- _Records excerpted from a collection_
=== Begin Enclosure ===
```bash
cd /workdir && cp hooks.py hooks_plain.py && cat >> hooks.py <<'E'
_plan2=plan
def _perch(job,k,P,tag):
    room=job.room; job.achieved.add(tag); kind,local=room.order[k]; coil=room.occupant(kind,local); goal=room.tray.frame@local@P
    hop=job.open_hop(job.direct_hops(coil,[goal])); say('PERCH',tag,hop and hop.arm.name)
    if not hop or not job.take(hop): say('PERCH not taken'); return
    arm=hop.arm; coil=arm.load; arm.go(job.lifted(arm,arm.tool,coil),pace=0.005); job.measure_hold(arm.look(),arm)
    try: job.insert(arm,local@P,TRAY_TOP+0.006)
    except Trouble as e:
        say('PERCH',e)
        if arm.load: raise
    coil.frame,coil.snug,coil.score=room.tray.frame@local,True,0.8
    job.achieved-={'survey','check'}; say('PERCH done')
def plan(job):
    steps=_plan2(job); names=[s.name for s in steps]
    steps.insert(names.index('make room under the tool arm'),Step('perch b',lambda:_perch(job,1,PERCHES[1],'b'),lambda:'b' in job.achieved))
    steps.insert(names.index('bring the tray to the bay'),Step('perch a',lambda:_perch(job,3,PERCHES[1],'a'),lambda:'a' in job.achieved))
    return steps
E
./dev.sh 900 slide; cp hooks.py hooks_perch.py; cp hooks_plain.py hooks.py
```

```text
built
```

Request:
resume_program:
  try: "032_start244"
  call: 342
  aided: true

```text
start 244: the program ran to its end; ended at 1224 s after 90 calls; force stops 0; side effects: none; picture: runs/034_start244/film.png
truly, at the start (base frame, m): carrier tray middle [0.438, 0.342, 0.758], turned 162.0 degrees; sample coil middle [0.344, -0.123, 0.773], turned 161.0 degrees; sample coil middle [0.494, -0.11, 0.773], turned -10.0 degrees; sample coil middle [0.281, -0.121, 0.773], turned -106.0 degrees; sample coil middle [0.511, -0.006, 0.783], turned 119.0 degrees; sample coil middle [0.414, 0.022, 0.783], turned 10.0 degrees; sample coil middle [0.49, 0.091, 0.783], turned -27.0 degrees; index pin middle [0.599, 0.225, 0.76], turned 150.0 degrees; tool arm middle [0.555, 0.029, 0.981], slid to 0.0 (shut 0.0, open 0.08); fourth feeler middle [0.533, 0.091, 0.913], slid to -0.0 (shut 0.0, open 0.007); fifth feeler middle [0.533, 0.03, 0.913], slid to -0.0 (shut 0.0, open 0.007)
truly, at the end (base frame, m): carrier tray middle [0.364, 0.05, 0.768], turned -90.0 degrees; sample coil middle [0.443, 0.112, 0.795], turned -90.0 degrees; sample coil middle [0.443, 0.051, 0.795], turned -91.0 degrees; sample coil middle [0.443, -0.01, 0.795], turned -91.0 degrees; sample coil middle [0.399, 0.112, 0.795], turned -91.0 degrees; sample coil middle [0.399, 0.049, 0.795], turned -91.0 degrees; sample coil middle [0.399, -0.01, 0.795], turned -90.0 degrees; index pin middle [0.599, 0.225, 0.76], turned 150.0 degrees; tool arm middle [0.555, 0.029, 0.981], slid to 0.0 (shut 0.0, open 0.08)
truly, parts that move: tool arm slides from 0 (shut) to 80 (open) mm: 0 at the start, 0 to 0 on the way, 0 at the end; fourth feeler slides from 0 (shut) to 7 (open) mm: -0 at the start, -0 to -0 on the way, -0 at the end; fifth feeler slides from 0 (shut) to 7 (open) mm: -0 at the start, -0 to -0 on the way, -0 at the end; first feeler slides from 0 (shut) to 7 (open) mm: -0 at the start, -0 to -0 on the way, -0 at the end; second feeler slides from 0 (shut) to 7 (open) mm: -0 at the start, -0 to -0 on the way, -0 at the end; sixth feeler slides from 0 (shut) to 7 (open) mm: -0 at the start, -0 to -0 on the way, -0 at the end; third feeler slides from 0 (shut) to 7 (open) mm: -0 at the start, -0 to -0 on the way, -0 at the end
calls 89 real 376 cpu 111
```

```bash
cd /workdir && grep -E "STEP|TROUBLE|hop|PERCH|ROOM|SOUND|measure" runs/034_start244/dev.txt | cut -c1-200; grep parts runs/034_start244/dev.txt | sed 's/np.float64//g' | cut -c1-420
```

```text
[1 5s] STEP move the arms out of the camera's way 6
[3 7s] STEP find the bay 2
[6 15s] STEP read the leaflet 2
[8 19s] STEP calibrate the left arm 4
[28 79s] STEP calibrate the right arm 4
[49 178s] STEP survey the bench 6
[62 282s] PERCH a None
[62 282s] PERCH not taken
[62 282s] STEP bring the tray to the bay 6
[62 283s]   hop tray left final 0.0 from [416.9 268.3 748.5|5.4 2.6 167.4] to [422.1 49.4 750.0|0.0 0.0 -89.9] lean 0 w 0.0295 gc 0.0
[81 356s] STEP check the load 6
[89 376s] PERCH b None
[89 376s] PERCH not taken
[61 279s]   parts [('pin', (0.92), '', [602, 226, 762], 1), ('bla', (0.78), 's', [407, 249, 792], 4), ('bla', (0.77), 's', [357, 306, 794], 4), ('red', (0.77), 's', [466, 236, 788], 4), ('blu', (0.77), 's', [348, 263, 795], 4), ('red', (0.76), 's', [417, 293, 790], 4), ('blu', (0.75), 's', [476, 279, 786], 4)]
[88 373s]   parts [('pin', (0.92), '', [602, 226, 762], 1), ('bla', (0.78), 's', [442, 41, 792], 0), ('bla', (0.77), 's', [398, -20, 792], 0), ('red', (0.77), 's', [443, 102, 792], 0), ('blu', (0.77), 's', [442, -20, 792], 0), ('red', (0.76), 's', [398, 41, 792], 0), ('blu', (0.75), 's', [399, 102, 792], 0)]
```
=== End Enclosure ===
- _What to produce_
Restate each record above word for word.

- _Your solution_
```bash
cd /workdir && cp hooks.py hooks_plain.py && cat >> hooks.py <<'E'
_plan2=plan
def _perch(job,k,P,tag):
    room=job.room; job.achieved.add(tag); kind,local=room.order[k]; coil=room.occupant(kind,local); goal=room.tray.frame@local@P
    hop=job.open_hop(job.direct_hops(coil,[goal])); say('PERCH',tag,hop and hop.arm.name)
    if not hop or not job.take(hop): say('PERCH not taken'); return
    arm=hop.arm; coil=arm.load; arm.go(job.lifted(arm,arm.tool,coil),pace=0.005); job.measure_hold(arm.look(),arm)
    try: job.insert(arm,local@P,TRAY_TOP+0.006)
    except Trouble as e:
        say('PERCH',e)
        if arm.load: raise
    coil.frame,coil.snug,coil.score=room.tray.frame@local,True,0.8
    job.achieved-={'survey','check'}; say('PERCH done')
def plan(job):
    steps=_plan2(job); names=[s.name for s in steps]
    steps.insert(names.index('make room under the tool arm'),Step('perch b',lambda:_perch(job,1,PERCHES[1],'b'),lambda:'b' in job.achieved))
    steps.insert(names.index('bring the tray to the bay'),Step('perch a',lambda:_perch(job,3,PERCHES[1],'a'),lambda:'a' in job.achieved))
    return steps
E
./dev.sh 900 slide; cp hooks.py hooks_perch.py; cp hooks_plain.py hooks.py
```

```text
built
```

Request:
resume_program:
  try: "032_start244"
  call: 342
  aided: true

```text
start 244: the program ran to its end; ended at 1224 s after 90 calls; force stops 0; side effects: none; picture: runs/034_start244/film.png
truly, at the start (base frame, m): carrier tray middle [0.438, 0.342, 0.758], turned 162.0 degrees; sample coil middle [0.344, -0.123, 0.773], turned 161.0 degrees; sample coil middle [0.494, -0.11, 0.773], turned -10.0 degrees; sample coil middle [0.281, -0.121, 0.773], turned -106.0 degrees; sample coil middle [0.511, -0.006, 0.783], turned 119.0 degrees; sample coil middle [0.414, 0.022, 0.783], turned 10.0 degrees; sample coil middle [0.49, 0.091, 0.783], turned -27.0 degrees; index pin middle [0.599, 0.225, 0.76], turned 150.0 degrees; tool arm middle [0.555, 0.029, 0.981], slid to 0.0 (shut 0.0, open 0.08); fourth feeler middle [0.533, 0.091, 0.913], slid to -0.0 (shut 0.0, open 0.007); fifth feeler middle [0.533, 0.03, 0.913], slid to -0.0 (shut 0.0, open 0.007)
truly, at the end (base frame, m): carrier tray middle [0.364, 0.05, 0.768], turned -90.0 degrees; sample coil middle [0.443, 0.112, 0.795], turned -90.0 degrees; sample coil middle [0.443, 0.051, 0.795], turned -91.0 degrees; sample coil middle [0.443, -0.01, 0.795], turned -91.0 degrees; sample coil middle [0.399, 0.112, 0.795], turned -91.0 degrees; sample coil middle [0.399, 0.049, 0.795], turned -91.0 degrees; sample coil middle [0.399, -0.01, 0.795], turned -90.0 degrees; index pin middle [0.599, 0.225, 0.76], turned 150.0 degrees; tool arm middle [0.555, 0.029, 0.981], slid to 0.0 (shut 0.0, open 0.08)
truly, parts that move: tool arm slides from 0 (shut) to 80 (open) mm: 0 at the start, 0 to 0 on the way, 0 at the end; fourth feeler slides from 0 (shut) to 7 (open) mm: -0 at the start, -0 to -0 on the way, -0 at the end; fifth feeler slides from 0 (shut) to 7 (open) mm: -0 at the start, -0 to -0 on the way, -0 at the end; first feeler slides from 0 (shut) to 7 (open) mm: -0 at the start, -0 to -0 on the way, -0 at the end; second feeler slides from 0 (shut) to 7 (open) mm: -0 at the start, -0 to -0 on the way, -0 at the end; sixth feeler slides from 0 (shut) to 7 (open) mm: -0 at the start, -0 to -0 on the way, -0 at the end; third feeler slides from 0 (shut) to 7 (open) mm: -0 at the start, -0 to -0 on the way, -0 at the end
calls 89 real 376 cpu 111
```

```bash
cd /workdir && grep -E "STEP|TROUBLE|hop|PERCH|ROOM|SOUND|measure" runs/034_start244/dev.txt | cut -c1-200; grep parts runs/034_start244/dev.txt | sed 's/np.float64//g' | cut -c1-420
```

```text
[1 5s] STEP move the arms out of the camera's way 6
[3 7s] STEP find the bay 2
[6 15s] STEP read the leaflet 2
[8 19s] STEP calibrate the left arm 4
[28 79s] STEP calibrate the right arm 4
[49 178s] STEP survey the bench 6
[62 282s] PERCH a None
[62 282s] PERCH not taken
[62 282s] STEP bring the tray to the bay 6
[62 283s]   hop tray left final 0.0 from [416.9 268.3 748.5|5.4 2.6 167.4] to [422.1 49.4 750.0|0.0 0.0 -89.9] lean 0 w 0.0295 gc 0.0
[81 356s] STEP check the load 6
[89 376s] PERCH b None
[89 376s] PERCH not taken
[61 279s]   parts [('pin', (0.92), '', [602, 226, 762], 1), ('bla', (0.78), 's', [407, 249, 792], 4), ('bla', (0.77), 's', [357, 306, 794], 4), ('red', (0.77), 's', [466, 236, 788], 4), ('blu', (0.77), 's', [348, 263, 795], 4), ('red', (0.76), 's', [417, 293, 790], 4), ('blu', (0.75), 's', [476, 279, 786], 4)]
[88 373s]   parts [('pin', (0.92), '', [602, 226, 762], 1), ('bla', (0.78), 's', [442, 41, 792], 0), ('bla', (0.77), 's', [398, -20, 792], 0), ('red', (0.77), 's', [443, 102, 792], 0), ('blu', (0.77), 's', [442, -20, 792], 0), ('red', (0.76), 's', [398, 41, 792], 0), ('blu', (0.75), 's', [399, 102, 792], 0)]
```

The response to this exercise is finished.